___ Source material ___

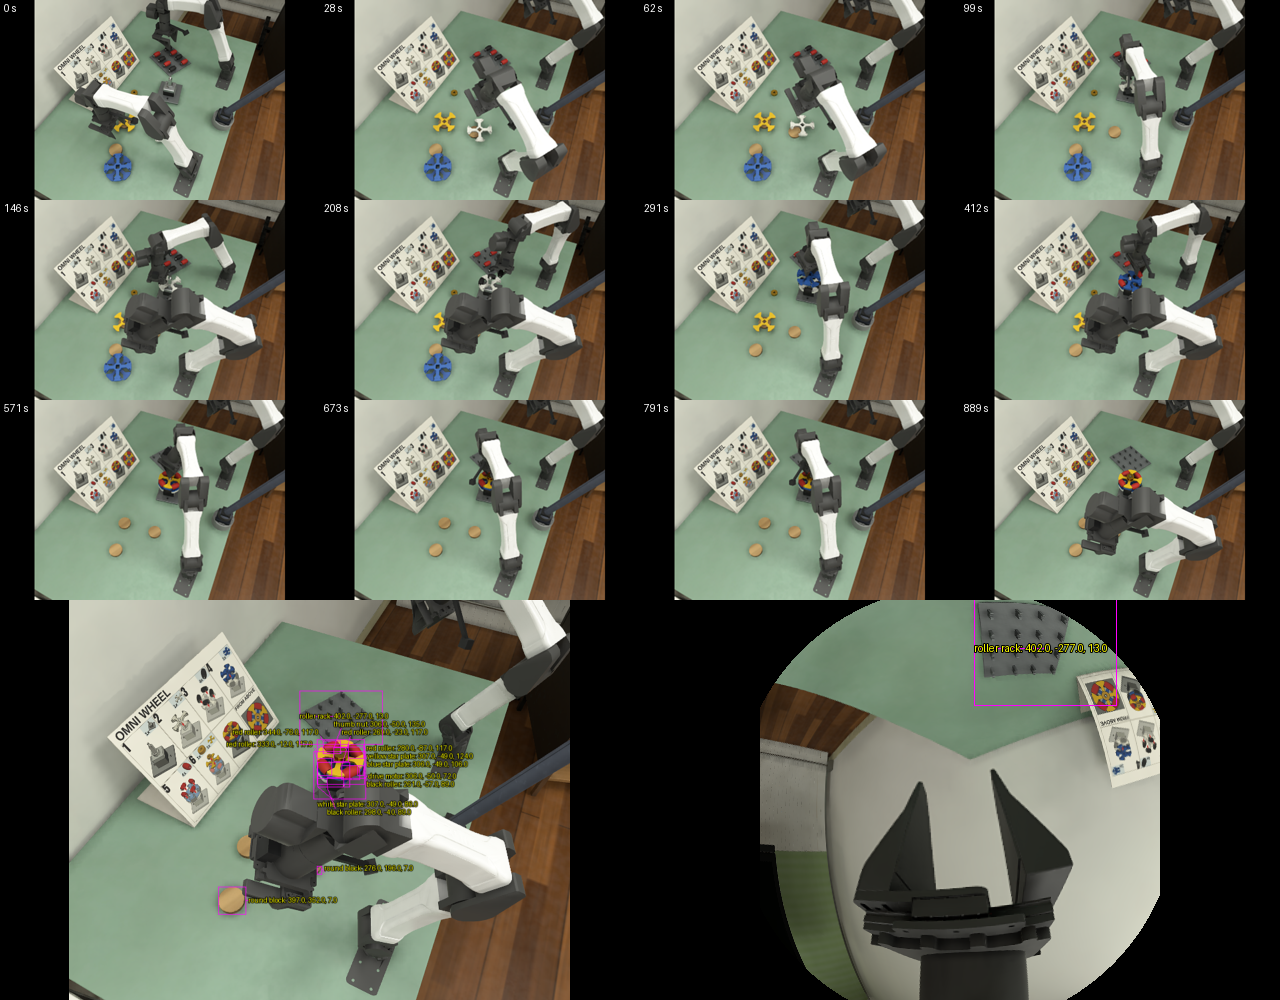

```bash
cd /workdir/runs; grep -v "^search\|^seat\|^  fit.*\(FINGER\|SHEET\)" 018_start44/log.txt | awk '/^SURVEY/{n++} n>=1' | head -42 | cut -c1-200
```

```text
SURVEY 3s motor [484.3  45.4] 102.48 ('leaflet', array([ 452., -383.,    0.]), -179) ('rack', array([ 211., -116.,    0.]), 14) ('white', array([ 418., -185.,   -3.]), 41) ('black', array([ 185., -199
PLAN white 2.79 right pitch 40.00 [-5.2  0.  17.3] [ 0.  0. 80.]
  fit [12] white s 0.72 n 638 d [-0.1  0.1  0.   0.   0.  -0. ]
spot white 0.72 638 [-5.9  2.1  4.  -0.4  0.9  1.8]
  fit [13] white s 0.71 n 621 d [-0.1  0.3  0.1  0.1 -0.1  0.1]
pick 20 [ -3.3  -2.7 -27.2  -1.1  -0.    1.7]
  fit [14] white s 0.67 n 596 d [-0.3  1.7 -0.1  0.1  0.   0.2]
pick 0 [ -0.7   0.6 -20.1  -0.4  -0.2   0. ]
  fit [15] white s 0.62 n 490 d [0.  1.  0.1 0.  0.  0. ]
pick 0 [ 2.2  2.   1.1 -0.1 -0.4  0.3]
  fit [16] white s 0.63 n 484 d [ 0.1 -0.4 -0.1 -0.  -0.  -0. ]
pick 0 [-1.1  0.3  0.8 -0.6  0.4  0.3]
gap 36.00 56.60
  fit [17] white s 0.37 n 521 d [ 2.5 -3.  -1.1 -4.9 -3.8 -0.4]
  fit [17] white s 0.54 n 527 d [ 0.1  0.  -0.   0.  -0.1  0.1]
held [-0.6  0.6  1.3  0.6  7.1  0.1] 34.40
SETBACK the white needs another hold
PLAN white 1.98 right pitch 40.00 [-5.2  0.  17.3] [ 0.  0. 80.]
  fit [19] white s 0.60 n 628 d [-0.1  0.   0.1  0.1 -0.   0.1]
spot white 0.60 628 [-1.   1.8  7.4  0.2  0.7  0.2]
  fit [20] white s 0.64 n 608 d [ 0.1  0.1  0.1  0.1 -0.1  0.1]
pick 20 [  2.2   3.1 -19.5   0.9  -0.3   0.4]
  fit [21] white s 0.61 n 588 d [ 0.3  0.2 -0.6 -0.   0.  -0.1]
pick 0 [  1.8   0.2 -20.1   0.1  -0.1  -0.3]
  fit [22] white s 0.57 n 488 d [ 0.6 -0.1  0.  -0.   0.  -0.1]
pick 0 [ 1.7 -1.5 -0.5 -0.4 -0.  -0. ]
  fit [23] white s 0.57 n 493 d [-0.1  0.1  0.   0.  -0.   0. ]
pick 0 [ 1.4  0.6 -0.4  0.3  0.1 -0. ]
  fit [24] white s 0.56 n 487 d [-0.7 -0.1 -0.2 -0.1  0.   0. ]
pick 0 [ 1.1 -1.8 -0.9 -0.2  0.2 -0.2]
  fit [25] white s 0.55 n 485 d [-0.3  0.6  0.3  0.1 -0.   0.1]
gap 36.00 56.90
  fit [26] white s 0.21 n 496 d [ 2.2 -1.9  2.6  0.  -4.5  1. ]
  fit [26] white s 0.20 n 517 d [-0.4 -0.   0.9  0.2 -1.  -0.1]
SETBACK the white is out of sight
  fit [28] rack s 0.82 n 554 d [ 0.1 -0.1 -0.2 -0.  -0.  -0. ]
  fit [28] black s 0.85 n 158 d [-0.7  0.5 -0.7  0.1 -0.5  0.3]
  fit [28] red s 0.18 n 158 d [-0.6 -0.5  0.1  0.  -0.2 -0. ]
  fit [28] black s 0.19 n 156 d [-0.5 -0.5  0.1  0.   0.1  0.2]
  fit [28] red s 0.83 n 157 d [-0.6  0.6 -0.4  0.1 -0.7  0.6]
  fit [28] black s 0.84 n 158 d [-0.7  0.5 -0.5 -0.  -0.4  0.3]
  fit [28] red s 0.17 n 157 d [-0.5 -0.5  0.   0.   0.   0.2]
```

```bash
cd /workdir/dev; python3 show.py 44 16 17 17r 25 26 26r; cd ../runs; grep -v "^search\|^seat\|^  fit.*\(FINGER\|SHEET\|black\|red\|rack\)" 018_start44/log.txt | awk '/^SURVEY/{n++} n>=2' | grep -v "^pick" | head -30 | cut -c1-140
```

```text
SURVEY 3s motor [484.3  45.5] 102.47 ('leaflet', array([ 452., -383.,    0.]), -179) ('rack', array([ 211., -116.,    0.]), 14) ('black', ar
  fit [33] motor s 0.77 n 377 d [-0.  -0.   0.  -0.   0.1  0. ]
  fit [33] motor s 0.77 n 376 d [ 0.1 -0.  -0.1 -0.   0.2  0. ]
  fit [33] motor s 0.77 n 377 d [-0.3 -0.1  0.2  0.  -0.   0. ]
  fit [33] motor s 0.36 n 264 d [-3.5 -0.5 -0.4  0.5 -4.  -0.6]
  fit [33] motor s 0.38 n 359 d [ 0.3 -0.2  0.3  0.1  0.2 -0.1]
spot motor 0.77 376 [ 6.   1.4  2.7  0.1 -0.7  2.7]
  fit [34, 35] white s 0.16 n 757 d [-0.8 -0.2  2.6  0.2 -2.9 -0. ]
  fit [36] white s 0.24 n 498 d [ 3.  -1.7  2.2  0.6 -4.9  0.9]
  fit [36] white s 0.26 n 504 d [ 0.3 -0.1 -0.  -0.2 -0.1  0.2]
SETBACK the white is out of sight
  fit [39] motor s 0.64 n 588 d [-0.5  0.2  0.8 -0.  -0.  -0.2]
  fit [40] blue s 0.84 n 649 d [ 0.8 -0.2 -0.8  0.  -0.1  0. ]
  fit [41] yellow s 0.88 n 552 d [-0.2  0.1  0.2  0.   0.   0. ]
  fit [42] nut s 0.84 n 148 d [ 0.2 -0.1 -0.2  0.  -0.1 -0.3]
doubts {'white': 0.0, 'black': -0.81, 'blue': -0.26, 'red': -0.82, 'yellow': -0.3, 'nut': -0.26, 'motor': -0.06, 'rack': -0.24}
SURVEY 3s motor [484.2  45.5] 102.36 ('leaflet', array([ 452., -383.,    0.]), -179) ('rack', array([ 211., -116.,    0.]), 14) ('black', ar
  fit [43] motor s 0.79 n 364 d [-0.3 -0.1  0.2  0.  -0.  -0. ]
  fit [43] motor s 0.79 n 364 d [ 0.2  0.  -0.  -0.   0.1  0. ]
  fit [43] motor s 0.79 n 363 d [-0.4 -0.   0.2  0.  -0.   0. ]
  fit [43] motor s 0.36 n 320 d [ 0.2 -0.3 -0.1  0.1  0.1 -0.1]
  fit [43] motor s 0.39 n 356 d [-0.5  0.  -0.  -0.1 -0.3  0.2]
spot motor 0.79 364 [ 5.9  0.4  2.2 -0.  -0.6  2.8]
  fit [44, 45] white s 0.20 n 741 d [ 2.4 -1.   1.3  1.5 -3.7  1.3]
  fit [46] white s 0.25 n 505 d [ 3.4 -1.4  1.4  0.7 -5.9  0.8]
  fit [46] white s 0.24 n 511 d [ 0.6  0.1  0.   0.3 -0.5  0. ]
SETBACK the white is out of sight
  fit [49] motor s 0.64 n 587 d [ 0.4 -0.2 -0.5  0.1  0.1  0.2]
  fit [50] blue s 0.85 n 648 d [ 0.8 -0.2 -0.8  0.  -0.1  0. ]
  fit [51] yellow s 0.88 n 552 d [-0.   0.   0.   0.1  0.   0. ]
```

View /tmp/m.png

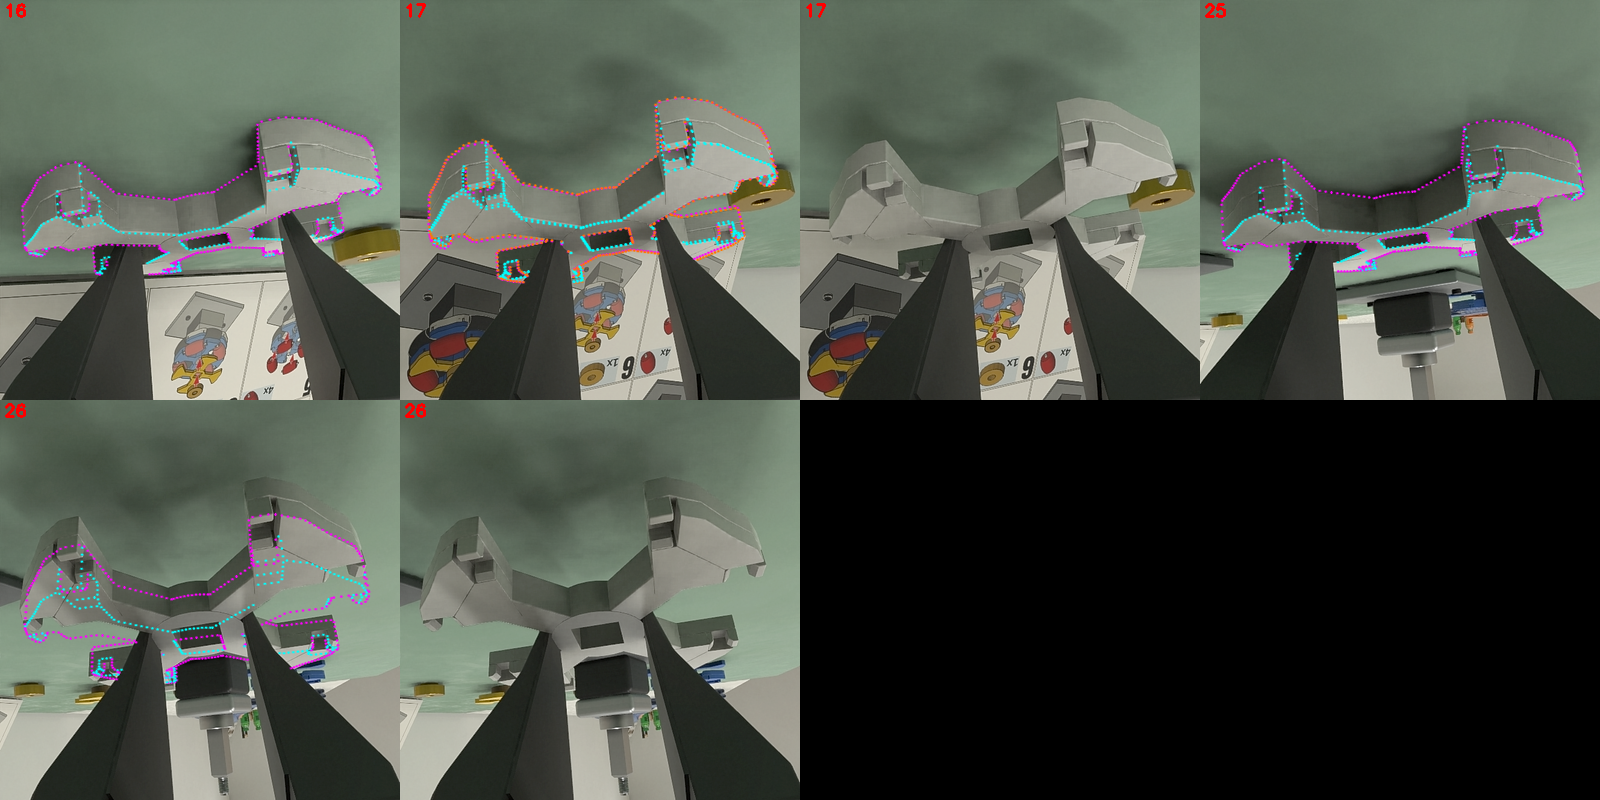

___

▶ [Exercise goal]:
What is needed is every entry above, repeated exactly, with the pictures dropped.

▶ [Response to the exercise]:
```bash
cd /workdir/runs; grep -v "^search\|^seat\|^  fit.*\(FINGER\|SHEET\)" 018_start44/log.txt | awk '/^SURVEY/{n++} n>=1' | head -42 | cut -c1-200
```

```text
SURVEY 3s motor [484.3  45.4] 102.48 ('leaflet', array([ 452., -383.,    0.]), -179) ('rack', array([ 211., -116.,    0.]), 14) ('white', array([ 418., -185.,   -3.]), 41) ('black', array([ 185., -199
PLAN white 2.79 right pitch 40.00 [-5.2  0.  17.3] [ 0.  0. 80.]
  fit [12] white s 0.72 n 638 d [-0.1  0.1  0.   0.   0.  -0. ]
spot white 0.72 638 [-5.9  2.1  4.  -0.4  0.9  1.8]
  fit [13] white s 0.71 n 621 d [-0.1  0.3  0.1  0.1 -0.1  0.1]
pick 20 [ -3.3  -2.7 -27.2  -1.1  -0.    1.7]
  fit [14] white s 0.67 n 596 d [-0.3  1.7 -0.1  0.1  0.   0.2]
pick 0 [ -0.7   0.6 -20.1  -0.4  -0.2   0. ]
  fit [15] white s 0.62 n 490 d [0.  1.  0.1 0.  0.  0. ]
pick 0 [ 2.2  2.   1.1 -0.1 -0.4  0.3]
  fit [16] white s 0.63 n 484 d [ 0.1 -0.4 -0.1 -0.  -0.  -0. ]
pick 0 [-1.1  0.3  0.8 -0.6  0.4  0.3]
gap 36.00 56.60
  fit [17] white s 0.37 n 521 d [ 2.5 -3.  -1.1 -4.9 -3.8 -0.4]
  fit [17] white s 0.54 n 527 d [ 0.1  0.  -0.   0.  -0.1  0.1]
held [-0.6  0.6  1.3  0.6  7.1  0.1] 34.40
SETBACK the white needs another hold
PLAN white 1.98 right pitch 40.00 [-5.2  0.  17.3] [ 0.  0. 80.]
  fit [19] white s 0.60 n 628 d [-0.1  0.   0.1  0.1 -0.   0.1]
spot white 0.60 628 [-1.   1.8  7.4  0.2  0.7  0.2]
  fit [20] white s 0.64 n 608 d [ 0.1  0.1  0.1  0.1 -0.1  0.1]
pick 20 [  2.2   3.1 -19.5   0.9  -0.3   0.4]
  fit [21] white s 0.61 n 588 d [ 0.3  0.2 -0.6 -0.   0.  -0.1]
pick 0 [  1.8   0.2 -20.1   0.1  -0.1  -0.3]
  fit [22] white s 0.57 n 488 d [ 0.6 -0.1  0.  -0.   0.  -0.1]
pick 0 [ 1.7 -1.5 -0.5 -0.4 -0.  -0. ]
  fit [23] white s 0.57 n 493 d [-0.1  0.1  0.   0.  -0.   0. ]
pick 0 [ 1.4  0.6 -0.4  0.3  0.1 -0. ]
  fit [24] white s 0.56 n 487 d [-0.7 -0.1 -0.2 -0.1  0.   0. ]
pick 0 [ 1.1 -1.8 -0.9 -0.2  0.2 -0.2]
  fit [25] white s 0.55 n 485 d [-0.3  0.6  0.3  0.1 -0.   0.1]
gap 36.00 56.90
  fit [26] white s 0.21 n 496 d [ 2.2 -1.9  2.6  0.  -4.5  1. ]
  fit [26] white s 0.20 n 517 d [-0.4 -0.   0.9  0.2 -1.  -0.1]
SETBACK the white is out of sight
  fit [28] rack s 0.82 n 554 d [ 0.1 -0.1 -0.2 -0.  -0.  -0. ]
  fit [28] black s 0.85 n 158 d [-0.7  0.5 -0.7  0.1 -0.5  0.3]
  fit [28] red s 0.18 n 158 d [-0.6 -0.5  0.1  0.  -0.2 -0. ]
  fit [28] black s 0.19 n 156 d [-0.5 -0.5  0.1  0.   0.1  0.2]
  fit [28] red s 0.83 n 157 d [-0.6  0.6 -0.4  0.1 -0.7  0.6]
  fit [28] black s 0.84 n 158 d [-0.7  0.5 -0.5 -0.  -0.4  0.3]
  fit [28] red s 0.17 n 157 d [-0.5 -0.5  0.   0.   0.   0.2]
```

```bash
cd /workdir/dev; python3 show.py 44 16 17 17r 25 26 26r; cd ../runs; grep -v "^search\|^seat\|^  fit.*\(FINGER\|SHEET\|black\|red\|rack\)" 018_start44/log.txt | awk '/^SURVEY/{n++} n>=2' | grep -v "^pick" | head -30 | cut -c1-140
```

```text
SURVEY 3s motor [484.3  45.5] 102.47 ('leaflet', array([ 452., -383.,    0.]), -179) ('rack', array([ 211., -116.,    0.]), 14) ('black', ar
  fit [33] motor s 0.77 n 377 d [-0.  -0.   0.  -0.   0.1  0. ]
  fit [33] motor s 0.77 n 376 d [ 0.1 -0.  -0.1 -0.   0.2  0. ]
  fit [33] motor s 0.77 n 377 d [-0.3 -0.1  0.2  0.  -0.   0. ]
  fit [33] motor s 0.36 n 264 d [-3.5 -0.5 -0.4  0.5 -4.  -0.6]
  fit [33] motor s 0.38 n 359 d [ 0.3 -0.2  0.3  0.1  0.2 -0.1]
spot motor 0.77 376 [ 6.   1.4  2.7  0.1 -0.7  2.7]
  fit [34, 35] white s 0.16 n 757 d [-0.8 -0.2  2.6  0.2 -2.9 -0. ]
  fit [36] white s 0.24 n 498 d [ 3.  -1.7  2.2  0.6 -4.9  0.9]
  fit [36] white s 0.26 n 504 d [ 0.3 -0.1 -0.  -0.2 -0.1  0.2]
SETBACK the white is out of sight
  fit [39] motor s 0.64 n 588 d [-0.5  0.2  0.8 -0.  -0.  -0.2]
  fit [40] blue s 0.84 n 649 d [ 0.8 -0.2 -0.8  0.  -0.1  0. ]
  fit [41] yellow s 0.88 n 552 d [-0.2  0.1  0.2  0.   0.   0. ]
  fit [42] nut s 0.84 n 148 d [ 0.2 -0.1 -0.2  0.  -0.1 -0.3]
doubts {'white': 0.0, 'black': -0.81, 'blue': -0.26, 'red': -0.82, 'yellow': -0.3, 'nut': -0.26, 'motor': -0.06, 'rack': -0.24}
SURVEY 3s motor [484.2  45.5] 102.36 ('leaflet', array([ 452., -383.,    0.]), -179) ('rack', array([ 211., -116.,    0.]), 14) ('black', ar
  fit [43] motor s 0.79 n 364 d [-0.3 -0.1  0.2  0.  -0.  -0. ]
  fit [43] motor s 0.79 n 364 d [ 0.2  0.  -0.  -0.   0.1  0. ]
  fit [43] motor s 0.79 n 363 d [-0.4 -0.   0.2  0.  -0.   0. ]
  fit [43] motor s 0.36 n 320 d [ 0.2 -0.3 -0.1  0.1  0.1 -0.1]
  fit [43] motor s 0.39 n 356 d [-0.5  0.  -0.  -0.1 -0.3  0.2]
spot motor 0.79 364 [ 5.9  0.4  2.2 -0.  -0.6  2.8]
  fit [44, 45] white s 0.20 n 741 d [ 2.4 -1.   1.3  1.5 -3.7  1.3]
  fit [46] white s 0.25 n 505 d [ 3.4 -1.4  1.4  0.7 -5.9  0.8]
  fit [46] white s 0.24 n 511 d [ 0.6  0.1  0.   0.3 -0.5  0. ]
SETBACK the white is out of sight
  fit [49] motor s 0.64 n 587 d [ 0.4 -0.2 -0.5  0.1  0.1  0.2]
  fit [50] blue s 0.85 n 648 d [ 0.8 -0.2 -0.8  0.  -0.1  0. ]
  fit [51] yellow s 0.88 n 552 d [-0.   0.   0.   0.1  0.   0. ]
```

View /tmp/m.png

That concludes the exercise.